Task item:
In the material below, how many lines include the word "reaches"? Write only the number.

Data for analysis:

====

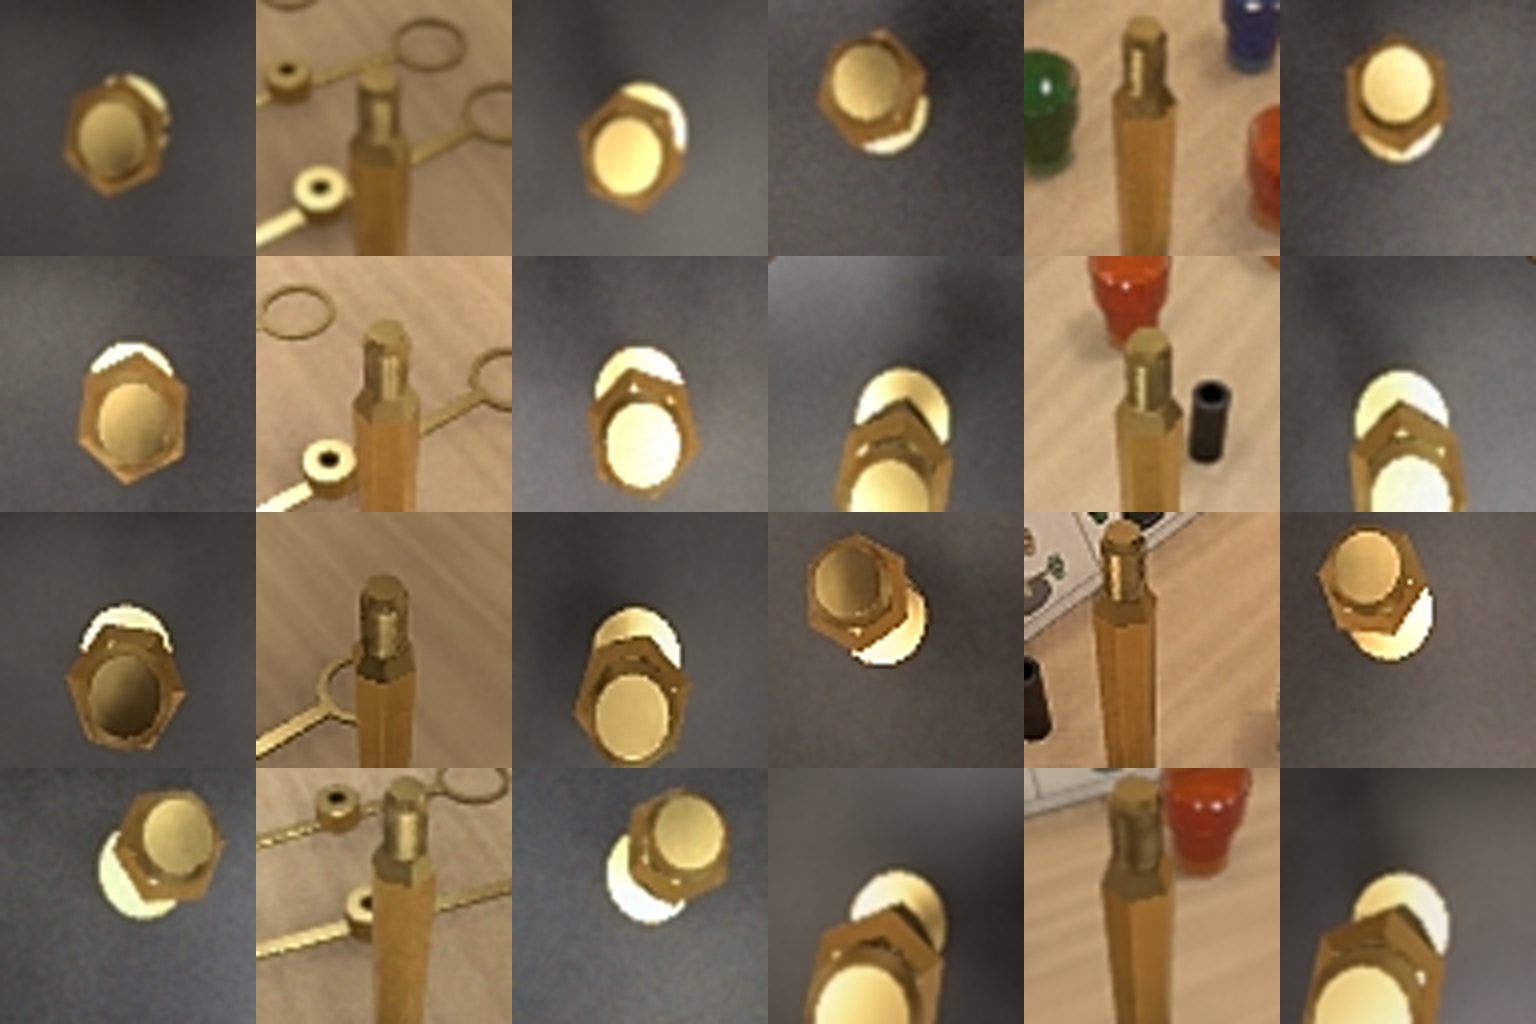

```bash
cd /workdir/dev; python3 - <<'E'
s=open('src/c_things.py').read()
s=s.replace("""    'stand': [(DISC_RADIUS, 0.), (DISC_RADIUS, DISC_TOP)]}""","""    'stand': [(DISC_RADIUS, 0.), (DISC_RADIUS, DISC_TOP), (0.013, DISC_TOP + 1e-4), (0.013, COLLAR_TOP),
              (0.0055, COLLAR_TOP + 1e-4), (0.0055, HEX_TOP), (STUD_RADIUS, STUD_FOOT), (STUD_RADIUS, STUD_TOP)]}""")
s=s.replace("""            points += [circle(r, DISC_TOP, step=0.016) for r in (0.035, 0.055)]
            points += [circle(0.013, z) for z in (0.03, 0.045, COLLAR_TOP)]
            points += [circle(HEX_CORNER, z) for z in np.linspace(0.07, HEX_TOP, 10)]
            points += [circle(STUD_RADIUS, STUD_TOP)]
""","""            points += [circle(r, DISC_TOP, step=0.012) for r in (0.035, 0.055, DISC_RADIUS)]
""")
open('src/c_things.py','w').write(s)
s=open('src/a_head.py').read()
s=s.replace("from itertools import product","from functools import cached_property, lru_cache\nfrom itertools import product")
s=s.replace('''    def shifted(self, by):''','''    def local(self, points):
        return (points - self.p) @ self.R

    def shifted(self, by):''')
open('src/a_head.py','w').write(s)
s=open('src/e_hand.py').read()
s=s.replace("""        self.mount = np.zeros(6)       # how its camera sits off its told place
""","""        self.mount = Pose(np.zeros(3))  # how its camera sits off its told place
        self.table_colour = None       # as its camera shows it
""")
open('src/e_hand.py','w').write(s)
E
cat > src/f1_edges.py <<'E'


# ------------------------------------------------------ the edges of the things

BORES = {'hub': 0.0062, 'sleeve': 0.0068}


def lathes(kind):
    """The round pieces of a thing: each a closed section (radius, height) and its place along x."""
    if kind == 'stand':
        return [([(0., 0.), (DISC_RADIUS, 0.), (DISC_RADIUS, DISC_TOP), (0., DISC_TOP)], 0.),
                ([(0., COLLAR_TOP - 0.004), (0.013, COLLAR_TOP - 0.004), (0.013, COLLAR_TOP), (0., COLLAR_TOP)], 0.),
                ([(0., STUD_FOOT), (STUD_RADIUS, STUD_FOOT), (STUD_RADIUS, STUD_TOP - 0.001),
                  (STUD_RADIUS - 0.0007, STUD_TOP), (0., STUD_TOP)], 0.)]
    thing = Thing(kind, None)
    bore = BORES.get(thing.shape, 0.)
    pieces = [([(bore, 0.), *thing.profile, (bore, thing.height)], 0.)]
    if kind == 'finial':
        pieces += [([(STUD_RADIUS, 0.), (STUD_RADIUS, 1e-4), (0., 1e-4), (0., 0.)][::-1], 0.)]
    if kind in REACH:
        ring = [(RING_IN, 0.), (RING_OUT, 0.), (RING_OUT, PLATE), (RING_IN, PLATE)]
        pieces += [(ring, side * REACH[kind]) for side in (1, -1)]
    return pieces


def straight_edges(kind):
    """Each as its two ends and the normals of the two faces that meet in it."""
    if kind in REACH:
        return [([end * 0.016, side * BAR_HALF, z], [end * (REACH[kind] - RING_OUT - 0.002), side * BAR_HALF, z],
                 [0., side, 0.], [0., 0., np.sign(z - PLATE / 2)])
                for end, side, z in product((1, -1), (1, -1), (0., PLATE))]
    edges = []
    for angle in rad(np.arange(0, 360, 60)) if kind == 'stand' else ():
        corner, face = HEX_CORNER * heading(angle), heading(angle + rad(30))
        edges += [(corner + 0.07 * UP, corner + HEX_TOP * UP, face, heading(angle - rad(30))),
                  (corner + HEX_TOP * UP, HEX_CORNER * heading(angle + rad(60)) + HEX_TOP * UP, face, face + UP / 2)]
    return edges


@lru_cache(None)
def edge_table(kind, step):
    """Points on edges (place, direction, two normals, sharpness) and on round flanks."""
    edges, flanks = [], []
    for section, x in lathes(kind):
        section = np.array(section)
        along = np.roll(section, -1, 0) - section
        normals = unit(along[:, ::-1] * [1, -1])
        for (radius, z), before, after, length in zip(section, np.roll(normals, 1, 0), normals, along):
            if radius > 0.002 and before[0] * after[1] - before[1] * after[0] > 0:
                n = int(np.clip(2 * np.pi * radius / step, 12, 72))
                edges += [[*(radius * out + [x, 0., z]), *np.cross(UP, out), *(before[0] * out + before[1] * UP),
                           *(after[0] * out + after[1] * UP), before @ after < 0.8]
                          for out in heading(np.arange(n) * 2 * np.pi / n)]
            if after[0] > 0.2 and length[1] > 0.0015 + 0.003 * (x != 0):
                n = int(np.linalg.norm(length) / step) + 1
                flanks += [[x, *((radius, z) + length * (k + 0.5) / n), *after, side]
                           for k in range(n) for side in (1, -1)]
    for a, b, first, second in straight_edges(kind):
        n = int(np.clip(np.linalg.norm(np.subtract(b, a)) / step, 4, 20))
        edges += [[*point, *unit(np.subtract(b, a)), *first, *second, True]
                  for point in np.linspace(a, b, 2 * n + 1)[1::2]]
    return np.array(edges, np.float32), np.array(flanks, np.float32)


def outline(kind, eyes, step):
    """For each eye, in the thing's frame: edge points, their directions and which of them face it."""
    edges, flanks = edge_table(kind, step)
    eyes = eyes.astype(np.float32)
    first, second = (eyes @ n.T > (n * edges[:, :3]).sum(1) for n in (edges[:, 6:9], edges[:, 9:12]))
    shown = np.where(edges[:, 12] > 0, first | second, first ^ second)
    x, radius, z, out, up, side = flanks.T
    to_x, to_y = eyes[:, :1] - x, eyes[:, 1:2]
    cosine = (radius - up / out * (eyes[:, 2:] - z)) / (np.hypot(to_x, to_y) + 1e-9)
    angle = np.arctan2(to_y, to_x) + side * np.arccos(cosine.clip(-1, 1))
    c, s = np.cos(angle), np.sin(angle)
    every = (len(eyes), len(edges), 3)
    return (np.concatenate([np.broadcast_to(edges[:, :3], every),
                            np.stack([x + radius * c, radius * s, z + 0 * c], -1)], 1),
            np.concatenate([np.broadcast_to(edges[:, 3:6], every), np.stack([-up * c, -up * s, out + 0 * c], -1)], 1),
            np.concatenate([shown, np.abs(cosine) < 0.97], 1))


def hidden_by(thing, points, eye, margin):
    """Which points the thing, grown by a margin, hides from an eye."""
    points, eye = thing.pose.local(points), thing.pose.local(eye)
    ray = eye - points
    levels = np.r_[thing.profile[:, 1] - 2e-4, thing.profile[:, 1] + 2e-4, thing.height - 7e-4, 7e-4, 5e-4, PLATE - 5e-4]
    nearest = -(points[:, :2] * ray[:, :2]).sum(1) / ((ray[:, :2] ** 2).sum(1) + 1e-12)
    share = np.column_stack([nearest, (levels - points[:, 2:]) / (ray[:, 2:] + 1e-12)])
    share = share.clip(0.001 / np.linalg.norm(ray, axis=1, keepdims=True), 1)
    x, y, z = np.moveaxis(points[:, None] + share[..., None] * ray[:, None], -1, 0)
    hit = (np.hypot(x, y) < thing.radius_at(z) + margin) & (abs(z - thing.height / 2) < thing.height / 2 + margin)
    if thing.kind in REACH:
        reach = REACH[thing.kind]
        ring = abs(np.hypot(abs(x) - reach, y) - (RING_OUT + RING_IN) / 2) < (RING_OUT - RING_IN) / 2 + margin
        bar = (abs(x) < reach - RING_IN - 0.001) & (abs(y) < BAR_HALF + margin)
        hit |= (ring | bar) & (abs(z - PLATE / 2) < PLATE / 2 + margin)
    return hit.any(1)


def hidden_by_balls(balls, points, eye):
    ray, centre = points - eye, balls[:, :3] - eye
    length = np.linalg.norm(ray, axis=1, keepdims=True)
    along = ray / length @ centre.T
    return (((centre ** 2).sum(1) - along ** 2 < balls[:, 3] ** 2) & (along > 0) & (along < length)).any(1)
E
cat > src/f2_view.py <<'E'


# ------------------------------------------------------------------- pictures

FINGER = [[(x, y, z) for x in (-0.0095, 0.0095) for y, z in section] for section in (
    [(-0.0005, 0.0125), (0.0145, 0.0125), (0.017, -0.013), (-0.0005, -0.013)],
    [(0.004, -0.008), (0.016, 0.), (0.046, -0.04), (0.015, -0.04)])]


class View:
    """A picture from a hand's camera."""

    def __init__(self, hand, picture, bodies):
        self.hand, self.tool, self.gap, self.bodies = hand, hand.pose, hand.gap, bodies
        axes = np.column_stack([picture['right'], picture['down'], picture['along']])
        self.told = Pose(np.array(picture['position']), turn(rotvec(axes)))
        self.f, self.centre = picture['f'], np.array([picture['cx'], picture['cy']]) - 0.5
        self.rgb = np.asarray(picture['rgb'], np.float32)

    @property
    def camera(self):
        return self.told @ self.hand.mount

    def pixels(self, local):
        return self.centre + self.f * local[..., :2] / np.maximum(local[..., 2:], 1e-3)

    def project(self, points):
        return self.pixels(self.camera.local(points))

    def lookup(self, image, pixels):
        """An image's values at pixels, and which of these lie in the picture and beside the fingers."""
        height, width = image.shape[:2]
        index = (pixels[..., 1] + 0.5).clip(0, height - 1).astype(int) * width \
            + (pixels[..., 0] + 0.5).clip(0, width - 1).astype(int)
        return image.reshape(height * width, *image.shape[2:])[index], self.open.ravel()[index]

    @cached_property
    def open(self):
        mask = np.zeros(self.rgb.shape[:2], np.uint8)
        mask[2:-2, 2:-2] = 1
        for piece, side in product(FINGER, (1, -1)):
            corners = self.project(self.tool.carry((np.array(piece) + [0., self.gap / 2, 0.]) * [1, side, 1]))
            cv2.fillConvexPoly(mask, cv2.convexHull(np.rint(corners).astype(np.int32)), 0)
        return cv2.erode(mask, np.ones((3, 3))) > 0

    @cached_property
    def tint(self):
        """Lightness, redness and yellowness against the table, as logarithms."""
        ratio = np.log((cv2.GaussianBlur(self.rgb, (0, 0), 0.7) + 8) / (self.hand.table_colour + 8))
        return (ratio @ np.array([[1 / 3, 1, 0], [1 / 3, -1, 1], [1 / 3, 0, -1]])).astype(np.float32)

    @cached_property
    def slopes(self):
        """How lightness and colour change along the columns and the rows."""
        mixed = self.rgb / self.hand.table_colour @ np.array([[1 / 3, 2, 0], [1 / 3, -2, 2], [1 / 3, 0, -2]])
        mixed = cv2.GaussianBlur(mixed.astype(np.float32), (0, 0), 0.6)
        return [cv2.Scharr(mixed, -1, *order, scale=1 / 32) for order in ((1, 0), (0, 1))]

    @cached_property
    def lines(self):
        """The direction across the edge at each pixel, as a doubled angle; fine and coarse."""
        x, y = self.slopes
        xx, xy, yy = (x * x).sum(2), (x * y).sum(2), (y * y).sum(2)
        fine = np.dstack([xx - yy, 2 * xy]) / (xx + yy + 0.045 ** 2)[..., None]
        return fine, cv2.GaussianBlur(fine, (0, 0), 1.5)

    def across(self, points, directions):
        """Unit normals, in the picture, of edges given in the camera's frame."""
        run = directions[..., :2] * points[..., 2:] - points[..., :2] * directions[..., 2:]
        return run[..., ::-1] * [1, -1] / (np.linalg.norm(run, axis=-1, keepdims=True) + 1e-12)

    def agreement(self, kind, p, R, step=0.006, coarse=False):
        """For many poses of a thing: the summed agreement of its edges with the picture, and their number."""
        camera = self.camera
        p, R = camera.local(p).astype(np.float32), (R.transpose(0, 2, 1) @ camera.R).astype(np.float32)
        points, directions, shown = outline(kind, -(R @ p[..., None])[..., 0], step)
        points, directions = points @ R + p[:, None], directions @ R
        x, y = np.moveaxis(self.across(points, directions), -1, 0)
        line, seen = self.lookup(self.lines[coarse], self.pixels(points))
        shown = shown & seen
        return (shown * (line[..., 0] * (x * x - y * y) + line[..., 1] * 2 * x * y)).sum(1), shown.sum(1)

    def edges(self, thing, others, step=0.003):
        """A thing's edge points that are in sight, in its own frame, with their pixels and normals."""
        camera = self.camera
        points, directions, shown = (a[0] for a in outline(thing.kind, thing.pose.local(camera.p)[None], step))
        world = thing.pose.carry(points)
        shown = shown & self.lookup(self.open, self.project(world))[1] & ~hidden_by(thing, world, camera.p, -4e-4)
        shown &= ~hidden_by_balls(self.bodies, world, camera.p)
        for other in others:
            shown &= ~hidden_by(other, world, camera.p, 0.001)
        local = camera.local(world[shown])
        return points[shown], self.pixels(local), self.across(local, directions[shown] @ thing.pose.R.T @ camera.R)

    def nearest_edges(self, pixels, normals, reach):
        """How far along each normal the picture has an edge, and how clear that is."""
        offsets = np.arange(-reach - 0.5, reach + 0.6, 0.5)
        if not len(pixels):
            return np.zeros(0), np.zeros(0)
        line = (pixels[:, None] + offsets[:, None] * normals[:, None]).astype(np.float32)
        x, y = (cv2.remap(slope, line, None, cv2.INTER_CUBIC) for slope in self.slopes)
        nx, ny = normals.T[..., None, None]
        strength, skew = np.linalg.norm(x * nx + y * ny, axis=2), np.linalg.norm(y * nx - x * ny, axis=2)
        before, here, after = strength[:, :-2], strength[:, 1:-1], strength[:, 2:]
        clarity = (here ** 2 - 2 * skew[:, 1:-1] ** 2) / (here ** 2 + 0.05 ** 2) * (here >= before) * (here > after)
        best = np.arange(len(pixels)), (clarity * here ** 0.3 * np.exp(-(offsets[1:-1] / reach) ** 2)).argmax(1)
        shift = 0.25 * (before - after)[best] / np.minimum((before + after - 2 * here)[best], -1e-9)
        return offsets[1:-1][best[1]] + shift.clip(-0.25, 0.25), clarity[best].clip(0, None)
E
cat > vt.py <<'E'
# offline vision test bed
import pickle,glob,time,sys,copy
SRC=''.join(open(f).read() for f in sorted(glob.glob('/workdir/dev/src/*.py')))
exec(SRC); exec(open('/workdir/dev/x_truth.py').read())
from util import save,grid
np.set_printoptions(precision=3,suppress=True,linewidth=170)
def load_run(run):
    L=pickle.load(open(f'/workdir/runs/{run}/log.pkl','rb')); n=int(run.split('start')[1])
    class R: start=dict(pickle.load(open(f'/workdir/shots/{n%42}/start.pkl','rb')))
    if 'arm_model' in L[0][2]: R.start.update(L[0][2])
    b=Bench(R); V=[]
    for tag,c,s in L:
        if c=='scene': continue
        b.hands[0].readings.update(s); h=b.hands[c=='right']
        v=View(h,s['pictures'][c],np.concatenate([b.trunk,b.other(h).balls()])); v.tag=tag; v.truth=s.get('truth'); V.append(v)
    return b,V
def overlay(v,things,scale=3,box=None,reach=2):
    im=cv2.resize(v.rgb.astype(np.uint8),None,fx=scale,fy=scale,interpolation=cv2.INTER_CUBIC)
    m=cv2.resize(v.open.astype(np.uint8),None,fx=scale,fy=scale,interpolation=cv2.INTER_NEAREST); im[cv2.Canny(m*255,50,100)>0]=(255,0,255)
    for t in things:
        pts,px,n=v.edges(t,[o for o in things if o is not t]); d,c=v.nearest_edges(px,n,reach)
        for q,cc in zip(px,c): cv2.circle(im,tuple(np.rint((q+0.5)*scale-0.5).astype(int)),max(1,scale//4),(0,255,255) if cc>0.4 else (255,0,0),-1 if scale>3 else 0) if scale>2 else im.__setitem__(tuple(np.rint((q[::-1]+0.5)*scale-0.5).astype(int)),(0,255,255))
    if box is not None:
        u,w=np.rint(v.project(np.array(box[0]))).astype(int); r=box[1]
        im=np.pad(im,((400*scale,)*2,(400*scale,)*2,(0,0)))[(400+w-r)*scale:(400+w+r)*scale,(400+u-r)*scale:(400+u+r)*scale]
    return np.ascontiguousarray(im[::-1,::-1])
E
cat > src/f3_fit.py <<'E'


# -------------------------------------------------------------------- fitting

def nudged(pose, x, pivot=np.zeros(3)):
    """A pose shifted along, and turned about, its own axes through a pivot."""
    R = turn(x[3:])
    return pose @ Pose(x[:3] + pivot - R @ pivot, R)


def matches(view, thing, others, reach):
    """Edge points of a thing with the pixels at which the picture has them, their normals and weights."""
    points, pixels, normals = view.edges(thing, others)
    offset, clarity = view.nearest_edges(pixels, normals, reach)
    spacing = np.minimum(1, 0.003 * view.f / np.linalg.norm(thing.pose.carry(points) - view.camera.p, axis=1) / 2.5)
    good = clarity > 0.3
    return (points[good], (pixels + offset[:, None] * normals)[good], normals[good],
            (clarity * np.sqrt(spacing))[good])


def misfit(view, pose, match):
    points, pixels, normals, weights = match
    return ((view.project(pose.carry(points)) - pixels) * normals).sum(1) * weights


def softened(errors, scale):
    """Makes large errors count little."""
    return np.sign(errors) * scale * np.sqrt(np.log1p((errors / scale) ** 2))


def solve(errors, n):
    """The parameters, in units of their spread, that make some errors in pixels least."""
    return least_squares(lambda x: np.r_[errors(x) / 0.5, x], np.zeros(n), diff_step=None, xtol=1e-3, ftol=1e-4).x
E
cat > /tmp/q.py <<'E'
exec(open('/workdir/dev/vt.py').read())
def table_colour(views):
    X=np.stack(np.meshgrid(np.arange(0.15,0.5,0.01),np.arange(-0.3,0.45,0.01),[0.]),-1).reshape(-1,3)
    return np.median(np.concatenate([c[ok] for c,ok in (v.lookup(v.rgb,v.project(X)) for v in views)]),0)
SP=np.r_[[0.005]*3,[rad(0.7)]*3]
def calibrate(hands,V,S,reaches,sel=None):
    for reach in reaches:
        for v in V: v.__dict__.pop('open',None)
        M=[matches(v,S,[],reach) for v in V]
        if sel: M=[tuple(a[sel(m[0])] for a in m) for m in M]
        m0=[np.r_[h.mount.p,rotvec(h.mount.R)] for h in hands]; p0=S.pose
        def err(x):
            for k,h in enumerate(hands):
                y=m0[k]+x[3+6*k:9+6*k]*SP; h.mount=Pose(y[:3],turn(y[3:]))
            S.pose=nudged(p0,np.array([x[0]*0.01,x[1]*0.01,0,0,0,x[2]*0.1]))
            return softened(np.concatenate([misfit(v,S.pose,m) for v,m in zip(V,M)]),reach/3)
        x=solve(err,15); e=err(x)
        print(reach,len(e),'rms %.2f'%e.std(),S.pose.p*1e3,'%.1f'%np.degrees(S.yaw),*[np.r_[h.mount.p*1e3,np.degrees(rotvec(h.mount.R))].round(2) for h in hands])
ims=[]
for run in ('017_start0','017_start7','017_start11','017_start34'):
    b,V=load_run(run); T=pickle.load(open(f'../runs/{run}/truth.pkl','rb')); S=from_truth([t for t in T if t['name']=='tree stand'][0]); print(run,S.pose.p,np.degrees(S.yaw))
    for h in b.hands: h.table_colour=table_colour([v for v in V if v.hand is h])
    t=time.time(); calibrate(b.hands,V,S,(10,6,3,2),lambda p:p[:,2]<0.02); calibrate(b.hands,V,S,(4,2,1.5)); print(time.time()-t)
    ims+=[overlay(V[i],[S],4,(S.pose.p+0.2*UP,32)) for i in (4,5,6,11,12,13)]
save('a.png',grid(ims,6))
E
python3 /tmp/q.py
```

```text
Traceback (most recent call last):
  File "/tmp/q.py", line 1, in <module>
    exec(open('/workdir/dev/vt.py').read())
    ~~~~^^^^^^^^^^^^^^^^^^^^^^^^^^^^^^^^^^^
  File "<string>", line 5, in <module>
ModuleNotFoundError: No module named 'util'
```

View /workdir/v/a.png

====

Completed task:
2